I get that in 5e its alot more variable than the previous editions, but how do you guys work out the way you pace things? do you prefer the sprint or the crawl or a mix at different points?
I try and make tier 1 play last a season in game, I make the other tiers last progressively long, tier 2 is 1 level per year in-game, tier 3 is 2-3 years per level and tier 4 is 5 years per level. I usually work something in for the shorter lived races to stay alive if they game gets into tier 4 play and its needed.
My group used the gritty realism rest rules so a short rest is 8 hours and a long rest is 7 days for health, abilities and spell slots recharge as normal. When someone levels they have to seek out training to gain new class abilities or ASI/Feats.
As with most things in life, there is a Top-Down approach (Narrative), and a Bottom-Up approach (Empirical).
For the Top-Down approach, start with your expectations for the group.
How long do you want the campaign to last?

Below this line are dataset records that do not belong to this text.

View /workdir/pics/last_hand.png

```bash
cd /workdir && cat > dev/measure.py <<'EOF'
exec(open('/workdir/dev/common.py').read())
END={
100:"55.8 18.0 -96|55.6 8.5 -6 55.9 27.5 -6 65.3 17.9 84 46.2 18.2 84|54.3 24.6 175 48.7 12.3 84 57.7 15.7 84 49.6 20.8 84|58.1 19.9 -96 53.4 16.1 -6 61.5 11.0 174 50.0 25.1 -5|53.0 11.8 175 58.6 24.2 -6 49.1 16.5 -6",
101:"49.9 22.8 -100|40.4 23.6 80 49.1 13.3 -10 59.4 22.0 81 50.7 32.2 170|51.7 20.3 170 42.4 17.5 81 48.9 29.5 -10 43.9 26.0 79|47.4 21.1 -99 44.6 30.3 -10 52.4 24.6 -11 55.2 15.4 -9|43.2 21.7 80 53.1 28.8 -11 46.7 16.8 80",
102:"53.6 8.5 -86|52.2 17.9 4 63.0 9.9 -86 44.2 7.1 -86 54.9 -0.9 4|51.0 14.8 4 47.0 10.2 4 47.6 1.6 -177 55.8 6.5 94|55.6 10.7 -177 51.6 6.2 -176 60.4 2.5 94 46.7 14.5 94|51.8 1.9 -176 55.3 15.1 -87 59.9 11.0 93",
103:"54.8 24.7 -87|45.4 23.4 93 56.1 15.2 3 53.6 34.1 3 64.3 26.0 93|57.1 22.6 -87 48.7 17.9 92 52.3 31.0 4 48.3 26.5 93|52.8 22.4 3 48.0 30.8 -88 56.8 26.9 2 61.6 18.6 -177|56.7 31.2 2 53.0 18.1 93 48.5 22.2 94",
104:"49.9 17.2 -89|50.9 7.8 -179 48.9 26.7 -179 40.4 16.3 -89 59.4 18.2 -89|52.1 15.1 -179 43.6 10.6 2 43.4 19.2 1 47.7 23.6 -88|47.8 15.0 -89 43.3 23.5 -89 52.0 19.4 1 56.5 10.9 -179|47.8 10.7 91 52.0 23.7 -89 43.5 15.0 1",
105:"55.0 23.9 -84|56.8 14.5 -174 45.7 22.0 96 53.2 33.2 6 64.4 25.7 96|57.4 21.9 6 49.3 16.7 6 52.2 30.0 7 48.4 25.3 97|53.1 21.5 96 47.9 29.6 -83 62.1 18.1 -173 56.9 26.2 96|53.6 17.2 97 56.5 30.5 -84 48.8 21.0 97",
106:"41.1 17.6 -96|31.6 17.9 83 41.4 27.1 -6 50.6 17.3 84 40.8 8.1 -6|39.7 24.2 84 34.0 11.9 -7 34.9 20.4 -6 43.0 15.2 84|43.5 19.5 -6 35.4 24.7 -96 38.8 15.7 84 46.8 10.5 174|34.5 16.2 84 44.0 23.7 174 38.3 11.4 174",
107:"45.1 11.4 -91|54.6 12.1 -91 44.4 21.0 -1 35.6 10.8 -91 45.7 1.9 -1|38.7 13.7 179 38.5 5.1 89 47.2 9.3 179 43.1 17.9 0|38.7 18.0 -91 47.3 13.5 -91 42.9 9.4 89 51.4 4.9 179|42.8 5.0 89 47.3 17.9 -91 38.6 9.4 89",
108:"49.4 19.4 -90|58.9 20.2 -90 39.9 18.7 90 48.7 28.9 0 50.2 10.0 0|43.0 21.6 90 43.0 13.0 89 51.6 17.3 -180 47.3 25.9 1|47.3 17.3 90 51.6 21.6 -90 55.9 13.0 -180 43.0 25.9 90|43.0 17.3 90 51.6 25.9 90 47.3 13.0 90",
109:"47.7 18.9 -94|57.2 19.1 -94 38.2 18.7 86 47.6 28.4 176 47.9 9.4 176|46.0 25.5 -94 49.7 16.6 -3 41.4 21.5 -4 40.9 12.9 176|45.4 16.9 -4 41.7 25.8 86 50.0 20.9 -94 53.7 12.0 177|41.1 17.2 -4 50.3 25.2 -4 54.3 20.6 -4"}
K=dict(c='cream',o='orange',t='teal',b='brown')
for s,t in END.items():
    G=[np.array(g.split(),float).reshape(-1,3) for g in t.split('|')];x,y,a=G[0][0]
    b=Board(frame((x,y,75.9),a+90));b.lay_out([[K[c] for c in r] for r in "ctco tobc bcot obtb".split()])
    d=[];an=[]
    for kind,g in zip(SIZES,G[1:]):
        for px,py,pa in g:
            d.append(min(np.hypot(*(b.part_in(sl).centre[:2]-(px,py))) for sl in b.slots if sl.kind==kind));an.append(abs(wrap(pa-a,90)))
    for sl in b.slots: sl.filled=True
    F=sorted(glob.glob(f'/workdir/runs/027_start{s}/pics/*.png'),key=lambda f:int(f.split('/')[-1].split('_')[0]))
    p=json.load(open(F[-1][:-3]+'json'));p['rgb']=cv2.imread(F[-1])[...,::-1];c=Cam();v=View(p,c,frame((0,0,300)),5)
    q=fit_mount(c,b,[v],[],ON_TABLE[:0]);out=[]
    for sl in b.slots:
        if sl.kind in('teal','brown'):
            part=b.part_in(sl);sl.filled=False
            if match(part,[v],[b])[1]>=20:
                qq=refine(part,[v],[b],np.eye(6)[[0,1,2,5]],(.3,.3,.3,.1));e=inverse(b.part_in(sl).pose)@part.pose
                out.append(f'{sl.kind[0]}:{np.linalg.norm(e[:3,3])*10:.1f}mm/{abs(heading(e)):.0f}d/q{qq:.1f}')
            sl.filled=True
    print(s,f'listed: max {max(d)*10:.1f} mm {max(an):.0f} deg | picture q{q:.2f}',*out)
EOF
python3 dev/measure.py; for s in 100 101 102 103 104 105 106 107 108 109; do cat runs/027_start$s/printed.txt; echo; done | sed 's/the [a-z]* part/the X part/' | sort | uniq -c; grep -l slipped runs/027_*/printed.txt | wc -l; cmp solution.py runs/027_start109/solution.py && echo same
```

How well can your players delay gratification?
What level range do you intend to play through?
Do you want growth to be linear or logarithmic?
etc...
Crunch those numbers and build a roadmap for yourself. Plan you encounters accordingly.
For the Bottom-Up approach, start with World Building.
What are your world demographics?
Are your players inherently powerful, or do they need to train like everyone else?
Are you going to use traditional rest rules, or use a variant rule to increase the difficulty?
Will your NPCs behave rationally? (Call reinforcements, flee, use their environment, learn from past experience...)
etc...
For this, there isn't much pacing to do. Your characters exist within a world, and they'll choose their own risk/reward ratio.
Generally speaking, any story should have ebbs and flows, otherwise it will get boring.